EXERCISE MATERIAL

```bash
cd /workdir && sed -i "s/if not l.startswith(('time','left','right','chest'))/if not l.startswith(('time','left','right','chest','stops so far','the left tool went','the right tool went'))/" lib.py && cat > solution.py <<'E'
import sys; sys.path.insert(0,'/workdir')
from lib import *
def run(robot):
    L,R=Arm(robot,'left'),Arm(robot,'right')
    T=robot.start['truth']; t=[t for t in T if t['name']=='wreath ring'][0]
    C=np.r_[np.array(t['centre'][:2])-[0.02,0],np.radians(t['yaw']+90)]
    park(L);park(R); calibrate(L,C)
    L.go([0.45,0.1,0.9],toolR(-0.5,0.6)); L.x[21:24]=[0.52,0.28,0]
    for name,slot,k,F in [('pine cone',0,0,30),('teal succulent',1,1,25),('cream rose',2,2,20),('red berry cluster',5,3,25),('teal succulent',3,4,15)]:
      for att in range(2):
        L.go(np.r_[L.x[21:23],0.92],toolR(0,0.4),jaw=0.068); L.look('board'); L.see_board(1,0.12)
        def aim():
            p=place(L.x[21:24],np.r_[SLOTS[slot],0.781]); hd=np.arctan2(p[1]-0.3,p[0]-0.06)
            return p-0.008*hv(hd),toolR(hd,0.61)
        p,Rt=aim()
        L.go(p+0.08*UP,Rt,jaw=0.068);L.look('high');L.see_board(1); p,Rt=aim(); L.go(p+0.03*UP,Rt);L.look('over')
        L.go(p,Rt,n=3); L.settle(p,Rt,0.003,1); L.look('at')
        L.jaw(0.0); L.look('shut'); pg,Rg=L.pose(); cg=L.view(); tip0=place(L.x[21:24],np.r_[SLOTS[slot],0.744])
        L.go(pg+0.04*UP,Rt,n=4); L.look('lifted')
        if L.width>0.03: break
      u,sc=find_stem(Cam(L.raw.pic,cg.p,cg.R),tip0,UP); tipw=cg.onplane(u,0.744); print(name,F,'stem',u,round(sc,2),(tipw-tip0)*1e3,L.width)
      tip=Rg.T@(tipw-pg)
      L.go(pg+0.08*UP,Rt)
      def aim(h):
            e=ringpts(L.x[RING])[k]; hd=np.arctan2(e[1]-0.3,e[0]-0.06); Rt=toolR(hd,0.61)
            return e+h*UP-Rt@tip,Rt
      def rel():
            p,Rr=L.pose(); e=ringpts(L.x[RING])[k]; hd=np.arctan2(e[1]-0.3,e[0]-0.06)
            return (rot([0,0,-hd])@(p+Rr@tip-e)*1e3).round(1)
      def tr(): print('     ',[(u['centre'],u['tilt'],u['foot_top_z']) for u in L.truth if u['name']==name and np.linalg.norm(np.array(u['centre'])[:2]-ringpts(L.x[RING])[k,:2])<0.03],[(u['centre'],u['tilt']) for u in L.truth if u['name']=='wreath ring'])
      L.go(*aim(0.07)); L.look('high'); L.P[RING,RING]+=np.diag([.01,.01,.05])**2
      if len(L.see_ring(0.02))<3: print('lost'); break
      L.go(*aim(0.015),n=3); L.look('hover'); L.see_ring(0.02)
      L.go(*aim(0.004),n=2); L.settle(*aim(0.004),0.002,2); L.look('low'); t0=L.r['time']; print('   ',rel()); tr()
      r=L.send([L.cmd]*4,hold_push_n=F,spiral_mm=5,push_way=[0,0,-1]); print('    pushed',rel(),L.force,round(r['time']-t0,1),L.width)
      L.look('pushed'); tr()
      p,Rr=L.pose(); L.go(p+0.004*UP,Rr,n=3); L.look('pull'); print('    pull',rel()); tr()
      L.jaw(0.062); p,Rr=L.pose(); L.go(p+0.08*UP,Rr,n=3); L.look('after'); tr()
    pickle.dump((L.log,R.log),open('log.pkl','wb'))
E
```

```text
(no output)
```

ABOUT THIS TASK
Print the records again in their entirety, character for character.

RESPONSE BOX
```bash
cd /workdir && sed -i "s/if not l.startswith(('time','left','right','chest'))/if not l.startswith(('time','left','right','chest','stops so far','the left tool went','the right tool went'))/" lib.py && cat > solution.py <<'E'
import sys; sys.path.insert(0,'/workdir')
from lib import *
def run(robot):
    L,R=Arm(robot,'left'),Arm(robot,'right')
    T=robot.start['truth']; t=[t for t in T if t['name']=='wreath ring'][0]
    C=np.r_[np.array(t['centre'][:2])-[0.02,0],np.radians(t['yaw']+90)]
    park(L);park(R); calibrate(L,C)
    L.go([0.45,0.1,0.9],toolR(-0.5,0.6)); L.x[21:24]=[0.52,0.28,0]
    for name,slot,k,F in [('pine cone',0,0,30),('teal succulent',1,1,25),('cream rose',2,2,20),('red berry cluster',5,3,25),('teal succulent',3,4,15)]:
      for att in range(2):
        L.go(np.r_[L.x[21:23],0.92],toolR(0,0.4),jaw=0.068); L.look('board'); L.see_board(1,0.12)
        def aim():
            p=place(L.x[21:24],np.r_[SLOTS[slot],0.781]); hd=np.arctan2(p[1]-0.3,p[0]-0.06)
            return p-0.008*hv(hd),toolR(hd,0.61)
        p,Rt=aim()
        L.go(p+0.08*UP,Rt,jaw=0.068);L.look('high');L.see_board(1); p,Rt=aim(); L.go(p+0.03*UP,Rt);L.look('over')
        L.go(p,Rt,n=3); L.settle(p,Rt,0.003,1); L.look('at')
        L.jaw(0.0); L.look('shut'); pg,Rg=L.pose(); cg=L.view(); tip0=place(L.x[21:24],np.r_[SLOTS[slot],0.744])
        L.go(pg+0.04*UP,Rt,n=4); L.look('lifted')
        if L.width>0.03: break
      u,sc=find_stem(Cam(L.raw.pic,cg.p,cg.R),tip0,UP); tipw=cg.onplane(u,0.744); print(name,F,'stem',u,round(sc,2),(tipw-tip0)*1e3,L.width)
      tip=Rg.T@(tipw-pg)
      L.go(pg+0.08*UP,Rt)
      def aim(h):
            e=ringpts(L.x[RING])[k]; hd=np.arctan2(e[1]-0.3,e[0]-0.06); Rt=toolR(hd,0.61)
            return e+h*UP-Rt@tip,Rt
      def rel():
            p,Rr=L.pose(); e=ringpts(L.x[RING])[k]; hd=np.arctan2(e[1]-0.3,e[0]-0.06)
            return (rot([0,0,-hd])@(p+Rr@tip-e)*1e3).round(1)
      def tr(): print('     ',[(u['centre'],u['tilt'],u['foot_top_z']) for u in L.truth if u['name']==name and np.linalg.norm(np.array(u['centre'])[:2]-ringpts(L.x[RING])[k,:2])<0.03],[(u['centre'],u['tilt']) for u in L.truth if u['name']=='wreath ring'])
      L.go(*aim(0.07)); L.look('high'); L.P[RING,RING]+=np.diag([.01,.01,.05])**2
      if len(L.see_ring(0.02))<3: print('lost'); break
      L.go(*aim(0.015),n=3); L.look('hover'); L.see_ring(0.02)
      L.go(*aim(0.004),n=2); L.settle(*aim(0.004),0.002,2); L.look('low'); t0=L.r['time']; print('   ',rel()); tr()
      r=L.send([L.cmd]*4,hold_push_n=F,spiral_mm=5,push_way=[0,0,-1]); print('    pushed',rel(),L.force,round(r['time']-t0,1),L.width)
      L.look('pushed'); tr()
      p,Rr=L.pose(); L.go(p+0.004*UP,Rr,n=3); L.look('pull'); print('    pull',rel()); tr()
      L.jaw(0.062); p,Rr=L.pose(); L.go(p+0.08*UP,Rr,n=3); L.look('after'); tr()
    pickle.dump((L.log,R.log),open('log.pkl','wb'))
E
```

```text
(no output)
```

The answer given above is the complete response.